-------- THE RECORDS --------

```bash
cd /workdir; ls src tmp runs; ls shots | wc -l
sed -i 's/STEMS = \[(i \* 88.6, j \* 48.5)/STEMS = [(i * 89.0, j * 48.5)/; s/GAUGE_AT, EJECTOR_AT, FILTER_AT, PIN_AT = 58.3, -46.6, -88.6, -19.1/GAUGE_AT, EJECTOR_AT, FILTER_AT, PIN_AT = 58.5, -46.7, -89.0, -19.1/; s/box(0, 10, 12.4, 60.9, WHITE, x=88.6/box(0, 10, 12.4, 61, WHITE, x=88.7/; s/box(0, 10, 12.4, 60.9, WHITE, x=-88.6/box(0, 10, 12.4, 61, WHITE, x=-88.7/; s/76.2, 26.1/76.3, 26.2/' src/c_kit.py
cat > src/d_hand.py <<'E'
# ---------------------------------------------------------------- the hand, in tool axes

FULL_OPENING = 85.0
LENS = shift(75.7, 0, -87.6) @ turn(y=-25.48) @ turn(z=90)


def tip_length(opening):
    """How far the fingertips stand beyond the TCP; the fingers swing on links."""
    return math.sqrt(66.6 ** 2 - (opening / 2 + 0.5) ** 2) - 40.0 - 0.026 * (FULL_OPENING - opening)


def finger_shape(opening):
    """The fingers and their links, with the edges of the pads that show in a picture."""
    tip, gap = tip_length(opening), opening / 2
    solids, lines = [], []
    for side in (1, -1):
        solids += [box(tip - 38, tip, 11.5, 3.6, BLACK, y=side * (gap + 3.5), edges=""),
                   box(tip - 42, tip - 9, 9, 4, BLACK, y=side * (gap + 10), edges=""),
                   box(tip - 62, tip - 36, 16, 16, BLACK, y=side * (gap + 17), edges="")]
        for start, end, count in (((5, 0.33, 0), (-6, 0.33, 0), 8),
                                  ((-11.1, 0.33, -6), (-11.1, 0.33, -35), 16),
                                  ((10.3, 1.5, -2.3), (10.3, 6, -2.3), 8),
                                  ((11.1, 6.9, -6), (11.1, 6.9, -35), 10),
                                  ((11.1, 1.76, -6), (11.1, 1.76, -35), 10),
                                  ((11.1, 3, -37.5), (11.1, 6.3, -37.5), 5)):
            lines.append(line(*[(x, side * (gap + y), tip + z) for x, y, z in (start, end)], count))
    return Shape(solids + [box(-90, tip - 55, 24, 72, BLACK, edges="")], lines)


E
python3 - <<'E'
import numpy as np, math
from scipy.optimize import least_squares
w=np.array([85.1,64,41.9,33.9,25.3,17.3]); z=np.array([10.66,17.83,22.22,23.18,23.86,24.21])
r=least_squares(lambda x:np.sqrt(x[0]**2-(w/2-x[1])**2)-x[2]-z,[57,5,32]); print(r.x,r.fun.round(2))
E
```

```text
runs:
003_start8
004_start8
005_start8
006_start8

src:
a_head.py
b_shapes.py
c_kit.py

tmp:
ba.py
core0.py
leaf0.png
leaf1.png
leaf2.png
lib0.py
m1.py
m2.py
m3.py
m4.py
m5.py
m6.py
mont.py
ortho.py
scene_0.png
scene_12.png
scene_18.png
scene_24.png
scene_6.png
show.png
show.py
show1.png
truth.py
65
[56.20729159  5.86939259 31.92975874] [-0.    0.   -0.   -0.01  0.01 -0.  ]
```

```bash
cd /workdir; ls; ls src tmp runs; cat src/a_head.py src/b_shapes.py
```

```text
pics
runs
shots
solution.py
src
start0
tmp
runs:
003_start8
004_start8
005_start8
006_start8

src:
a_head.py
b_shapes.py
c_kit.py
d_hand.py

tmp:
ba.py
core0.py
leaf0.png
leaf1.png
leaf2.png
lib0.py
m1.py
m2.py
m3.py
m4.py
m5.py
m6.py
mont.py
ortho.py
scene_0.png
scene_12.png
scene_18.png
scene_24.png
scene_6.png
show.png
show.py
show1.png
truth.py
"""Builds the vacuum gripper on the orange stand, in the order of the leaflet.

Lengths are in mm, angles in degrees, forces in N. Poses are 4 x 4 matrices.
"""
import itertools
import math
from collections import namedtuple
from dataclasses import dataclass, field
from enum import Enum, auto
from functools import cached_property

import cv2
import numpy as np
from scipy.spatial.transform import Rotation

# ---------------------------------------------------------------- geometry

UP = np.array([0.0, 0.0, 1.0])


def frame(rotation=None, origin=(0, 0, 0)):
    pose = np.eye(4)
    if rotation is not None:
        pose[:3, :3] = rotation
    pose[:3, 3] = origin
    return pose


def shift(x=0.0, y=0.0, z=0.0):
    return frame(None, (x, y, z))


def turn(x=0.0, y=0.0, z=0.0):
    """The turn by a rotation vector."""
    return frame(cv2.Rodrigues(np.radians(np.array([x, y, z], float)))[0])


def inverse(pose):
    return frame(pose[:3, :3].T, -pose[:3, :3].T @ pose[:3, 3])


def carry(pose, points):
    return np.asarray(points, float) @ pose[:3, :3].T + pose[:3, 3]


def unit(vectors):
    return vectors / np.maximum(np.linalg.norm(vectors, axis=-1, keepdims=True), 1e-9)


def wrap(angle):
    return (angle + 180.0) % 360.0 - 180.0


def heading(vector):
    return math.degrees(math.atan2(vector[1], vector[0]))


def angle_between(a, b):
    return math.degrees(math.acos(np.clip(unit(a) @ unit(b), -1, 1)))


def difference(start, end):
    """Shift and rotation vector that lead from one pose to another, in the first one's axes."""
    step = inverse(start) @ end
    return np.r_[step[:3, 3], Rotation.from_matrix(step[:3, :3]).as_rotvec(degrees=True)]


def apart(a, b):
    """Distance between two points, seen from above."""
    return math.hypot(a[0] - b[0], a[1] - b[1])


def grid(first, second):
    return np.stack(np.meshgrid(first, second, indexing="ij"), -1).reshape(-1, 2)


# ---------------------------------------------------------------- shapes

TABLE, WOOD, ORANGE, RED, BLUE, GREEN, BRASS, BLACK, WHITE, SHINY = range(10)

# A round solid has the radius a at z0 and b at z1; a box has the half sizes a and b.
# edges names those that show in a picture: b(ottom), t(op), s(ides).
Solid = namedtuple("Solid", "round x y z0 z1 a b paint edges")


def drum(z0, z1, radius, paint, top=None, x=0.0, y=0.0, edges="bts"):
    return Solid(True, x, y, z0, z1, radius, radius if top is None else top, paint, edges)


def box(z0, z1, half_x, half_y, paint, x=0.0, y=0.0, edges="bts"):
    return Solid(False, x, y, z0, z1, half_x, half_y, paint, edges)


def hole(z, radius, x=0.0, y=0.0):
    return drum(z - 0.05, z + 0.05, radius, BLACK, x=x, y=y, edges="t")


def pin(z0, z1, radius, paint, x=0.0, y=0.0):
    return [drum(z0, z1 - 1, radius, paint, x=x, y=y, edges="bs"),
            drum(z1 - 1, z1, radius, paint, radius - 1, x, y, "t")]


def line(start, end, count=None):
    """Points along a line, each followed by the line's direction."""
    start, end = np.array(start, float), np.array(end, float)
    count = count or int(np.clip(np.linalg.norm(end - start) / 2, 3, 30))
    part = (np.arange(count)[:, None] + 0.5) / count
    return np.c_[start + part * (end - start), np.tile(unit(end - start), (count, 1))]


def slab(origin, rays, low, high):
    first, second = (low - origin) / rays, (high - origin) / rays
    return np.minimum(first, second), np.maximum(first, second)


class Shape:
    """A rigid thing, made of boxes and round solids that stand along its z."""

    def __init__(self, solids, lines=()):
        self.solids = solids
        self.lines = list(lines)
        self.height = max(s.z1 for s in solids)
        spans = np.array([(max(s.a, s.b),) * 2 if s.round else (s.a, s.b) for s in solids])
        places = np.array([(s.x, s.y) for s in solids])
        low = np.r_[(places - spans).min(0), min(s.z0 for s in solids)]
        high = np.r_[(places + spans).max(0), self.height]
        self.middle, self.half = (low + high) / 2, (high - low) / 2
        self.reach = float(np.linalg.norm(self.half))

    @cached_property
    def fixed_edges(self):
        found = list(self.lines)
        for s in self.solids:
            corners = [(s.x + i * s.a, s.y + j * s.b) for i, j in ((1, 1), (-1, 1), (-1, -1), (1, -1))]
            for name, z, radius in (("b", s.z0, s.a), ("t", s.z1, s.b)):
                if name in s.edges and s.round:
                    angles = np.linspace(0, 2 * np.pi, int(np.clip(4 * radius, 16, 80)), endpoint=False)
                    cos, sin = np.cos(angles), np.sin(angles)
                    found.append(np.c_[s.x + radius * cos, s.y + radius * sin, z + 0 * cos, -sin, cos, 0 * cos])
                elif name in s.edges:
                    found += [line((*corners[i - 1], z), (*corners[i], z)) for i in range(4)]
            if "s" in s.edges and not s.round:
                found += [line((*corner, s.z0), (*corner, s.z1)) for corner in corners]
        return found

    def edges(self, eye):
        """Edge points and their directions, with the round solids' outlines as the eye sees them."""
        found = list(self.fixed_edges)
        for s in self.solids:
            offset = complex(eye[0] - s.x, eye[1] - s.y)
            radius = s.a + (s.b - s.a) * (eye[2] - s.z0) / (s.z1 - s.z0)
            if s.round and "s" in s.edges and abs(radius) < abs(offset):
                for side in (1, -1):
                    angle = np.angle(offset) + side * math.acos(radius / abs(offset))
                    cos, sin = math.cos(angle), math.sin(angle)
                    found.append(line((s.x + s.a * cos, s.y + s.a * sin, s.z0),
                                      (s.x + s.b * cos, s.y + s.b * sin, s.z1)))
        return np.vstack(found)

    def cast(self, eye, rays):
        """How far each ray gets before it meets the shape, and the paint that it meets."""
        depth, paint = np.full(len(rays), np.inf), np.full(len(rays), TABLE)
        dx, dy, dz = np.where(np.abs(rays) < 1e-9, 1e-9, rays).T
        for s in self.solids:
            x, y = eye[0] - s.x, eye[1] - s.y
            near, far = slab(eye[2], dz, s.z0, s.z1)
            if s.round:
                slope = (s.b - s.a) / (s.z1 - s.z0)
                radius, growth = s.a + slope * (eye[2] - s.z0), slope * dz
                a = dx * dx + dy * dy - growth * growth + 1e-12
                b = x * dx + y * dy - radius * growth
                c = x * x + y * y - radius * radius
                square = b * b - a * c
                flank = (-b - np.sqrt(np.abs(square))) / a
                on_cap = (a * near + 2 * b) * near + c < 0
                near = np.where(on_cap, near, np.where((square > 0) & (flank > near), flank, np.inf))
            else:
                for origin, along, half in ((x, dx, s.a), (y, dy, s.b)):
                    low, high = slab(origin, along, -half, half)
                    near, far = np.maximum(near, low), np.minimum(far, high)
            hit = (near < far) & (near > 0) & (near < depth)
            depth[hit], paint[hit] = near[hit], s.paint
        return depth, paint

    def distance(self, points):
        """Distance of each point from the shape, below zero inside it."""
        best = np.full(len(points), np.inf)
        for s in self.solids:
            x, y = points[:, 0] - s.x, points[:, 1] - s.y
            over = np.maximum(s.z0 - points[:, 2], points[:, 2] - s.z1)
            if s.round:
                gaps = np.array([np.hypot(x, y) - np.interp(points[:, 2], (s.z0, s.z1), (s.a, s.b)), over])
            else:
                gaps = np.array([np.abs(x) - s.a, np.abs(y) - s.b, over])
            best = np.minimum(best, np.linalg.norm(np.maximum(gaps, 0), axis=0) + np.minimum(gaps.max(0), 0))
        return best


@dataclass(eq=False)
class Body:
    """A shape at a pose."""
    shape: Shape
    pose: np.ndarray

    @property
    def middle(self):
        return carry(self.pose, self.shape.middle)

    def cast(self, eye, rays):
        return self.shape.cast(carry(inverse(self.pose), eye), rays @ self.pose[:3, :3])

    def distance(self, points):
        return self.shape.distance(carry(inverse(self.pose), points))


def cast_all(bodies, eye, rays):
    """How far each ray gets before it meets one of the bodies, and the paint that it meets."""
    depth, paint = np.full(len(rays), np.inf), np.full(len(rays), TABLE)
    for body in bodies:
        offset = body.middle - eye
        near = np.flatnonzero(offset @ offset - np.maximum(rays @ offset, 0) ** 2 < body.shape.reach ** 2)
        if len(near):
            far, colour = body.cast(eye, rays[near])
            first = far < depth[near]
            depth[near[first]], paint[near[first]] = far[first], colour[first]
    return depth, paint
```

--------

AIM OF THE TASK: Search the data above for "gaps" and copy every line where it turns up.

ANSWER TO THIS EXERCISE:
                gaps = np.array([np.hypot(x, y) - np.interp(points[:, 2], (s.z0, s.z1), (s.a, s.b)), over])
                gaps = np.array([np.abs(x) - s.a, np.abs(y) - s.b, over])
            best = np.minimum(best, np.linalg.norm(np.maximum(gaps, 0), axis=0) + np.minimum(gaps.max(0), 0))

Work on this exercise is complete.